Wikinomics (the book) quotes Google CEO Eric Schmidt: "When you say 'collaboration', the average forty-five-year-old thinks they know what you're talking about - teams sitting down, having a nice conversation with nice objectives and a nice attitude." In the 90's this was called "empowerment". I firmly believe in this type of collaborative culture because senior managers don't have a monopoly on good ideas and command-and-control cultures only work in slow moving industries. There are still plenty of organizations who have yet to adopt a collaborative culture, who view "enterprise 2.0" and "web 2.0" tools with suspicion. Most companies will slowly evolve...
However, this is not what Wikinomics / Mass Collaboration is about.
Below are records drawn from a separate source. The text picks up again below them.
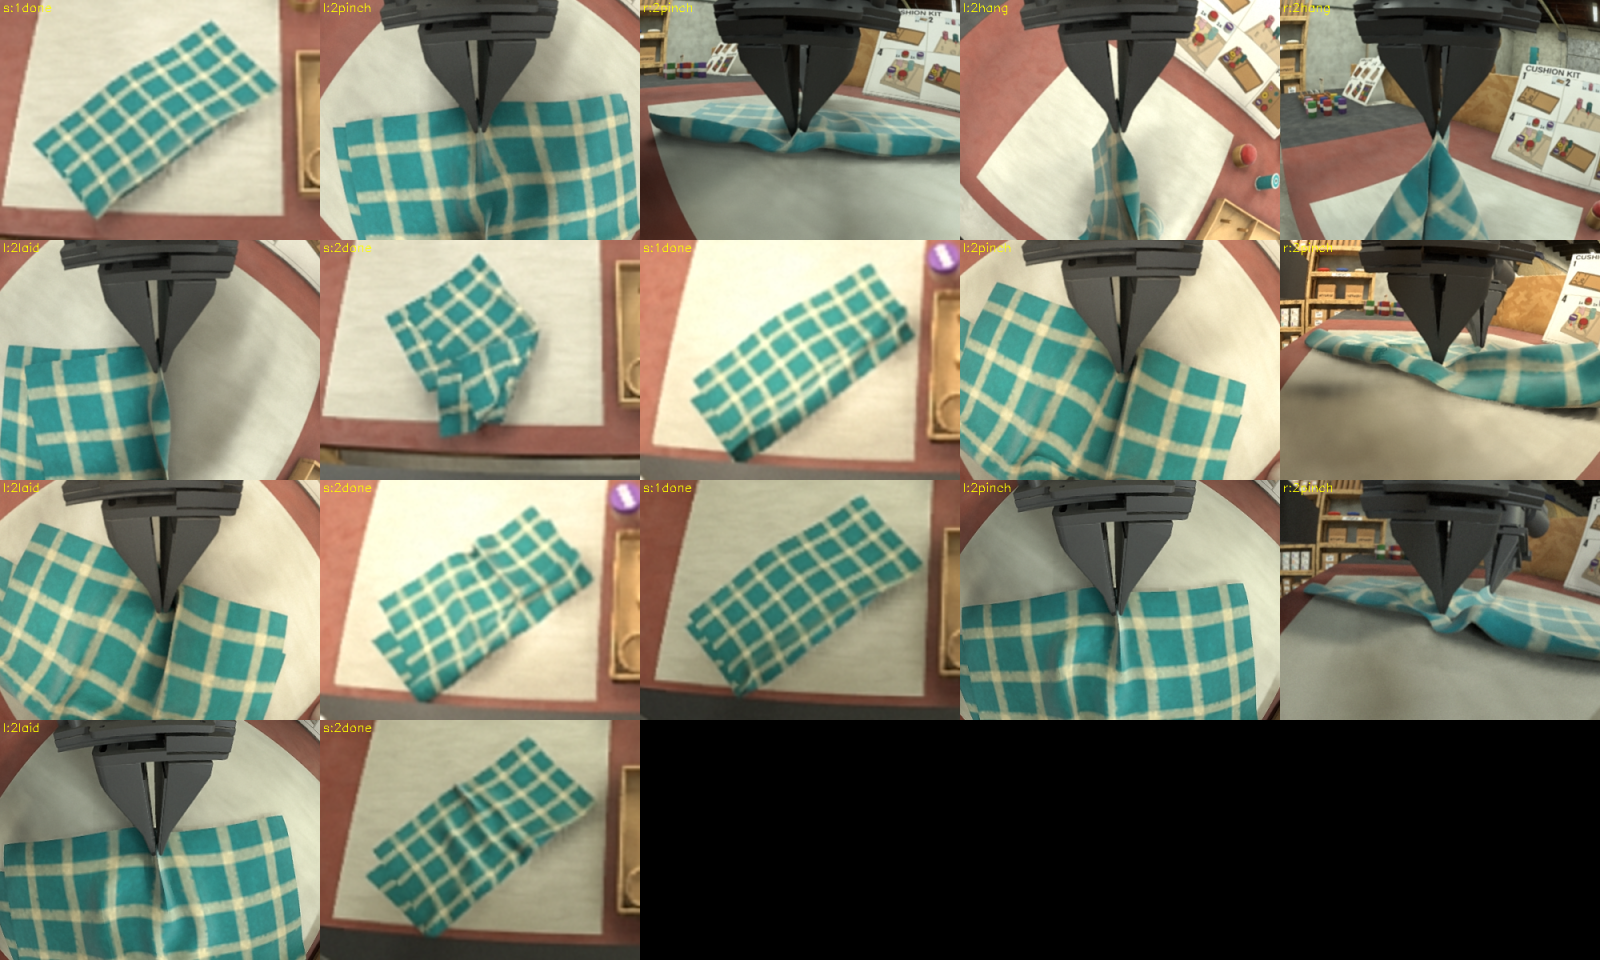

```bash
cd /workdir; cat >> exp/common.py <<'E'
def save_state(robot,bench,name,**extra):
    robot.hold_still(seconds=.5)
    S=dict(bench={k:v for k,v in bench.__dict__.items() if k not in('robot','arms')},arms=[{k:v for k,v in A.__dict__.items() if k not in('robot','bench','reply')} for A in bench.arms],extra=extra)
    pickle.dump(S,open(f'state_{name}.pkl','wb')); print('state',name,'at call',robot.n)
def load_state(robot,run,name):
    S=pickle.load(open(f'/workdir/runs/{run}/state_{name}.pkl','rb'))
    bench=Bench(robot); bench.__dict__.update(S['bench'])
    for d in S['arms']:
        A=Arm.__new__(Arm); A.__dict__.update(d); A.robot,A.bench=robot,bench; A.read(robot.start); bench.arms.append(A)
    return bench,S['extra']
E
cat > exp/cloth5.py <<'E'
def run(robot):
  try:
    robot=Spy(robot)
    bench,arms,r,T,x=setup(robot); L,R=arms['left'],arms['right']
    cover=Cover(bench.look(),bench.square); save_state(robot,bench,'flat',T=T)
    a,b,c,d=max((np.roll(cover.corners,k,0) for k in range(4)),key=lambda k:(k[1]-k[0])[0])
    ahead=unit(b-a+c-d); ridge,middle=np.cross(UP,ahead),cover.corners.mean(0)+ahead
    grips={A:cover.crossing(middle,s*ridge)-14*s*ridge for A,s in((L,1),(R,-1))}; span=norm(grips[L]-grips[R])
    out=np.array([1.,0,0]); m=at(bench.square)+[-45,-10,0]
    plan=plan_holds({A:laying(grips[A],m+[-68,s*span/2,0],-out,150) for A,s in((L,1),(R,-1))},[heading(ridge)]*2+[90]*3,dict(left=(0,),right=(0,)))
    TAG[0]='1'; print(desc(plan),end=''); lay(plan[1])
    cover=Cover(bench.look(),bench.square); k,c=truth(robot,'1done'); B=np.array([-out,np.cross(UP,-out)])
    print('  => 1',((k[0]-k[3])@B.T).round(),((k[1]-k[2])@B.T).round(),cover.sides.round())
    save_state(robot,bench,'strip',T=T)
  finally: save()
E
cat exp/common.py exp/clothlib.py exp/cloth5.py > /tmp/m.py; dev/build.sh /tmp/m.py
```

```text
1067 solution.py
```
Mass Collaboration is about fundamental changes to business structure. "Coase's law" says that firms "will tend to expand until the costs of organizing an extra transaction within the firm become equal to the costs of carrying out the same transaction on the open market." Technology is opening up a whole new set of possibilities for architecting business structures. Peer production is one example, where individuals combine in seemingly random ways to produce something. Wikipedia is the (already) classic example which needs no further description. Its predecessor, Nupedia, was a dismal failure. Why? It relied on command-and-control structures, and as a result after one year and $120,000, had only 24 articles. How many "Nupedias" are out there right now? Is YOUR business a Nupedia?
Adopting peer-production may be perceived as risky and quite radical, and it is certainly not right for all products and industries. But ALL management teams should consider its implications during strategic planning. Instead of determining why it is NOT right for your company, envision a competitor who starts from scratch and manages to pull it off in your industry. What does their business look like? If this competitor were real, what would it do to your business?
All elements of Wikinomics will require organizations to seriously rethink their business structures. New ventures will certainly be exploring these new business structures. Therefore established firms are perhaps most vulnerable to "surprise attacks" from upstarts who don't have the baggage of existing command-and-control structures and business models.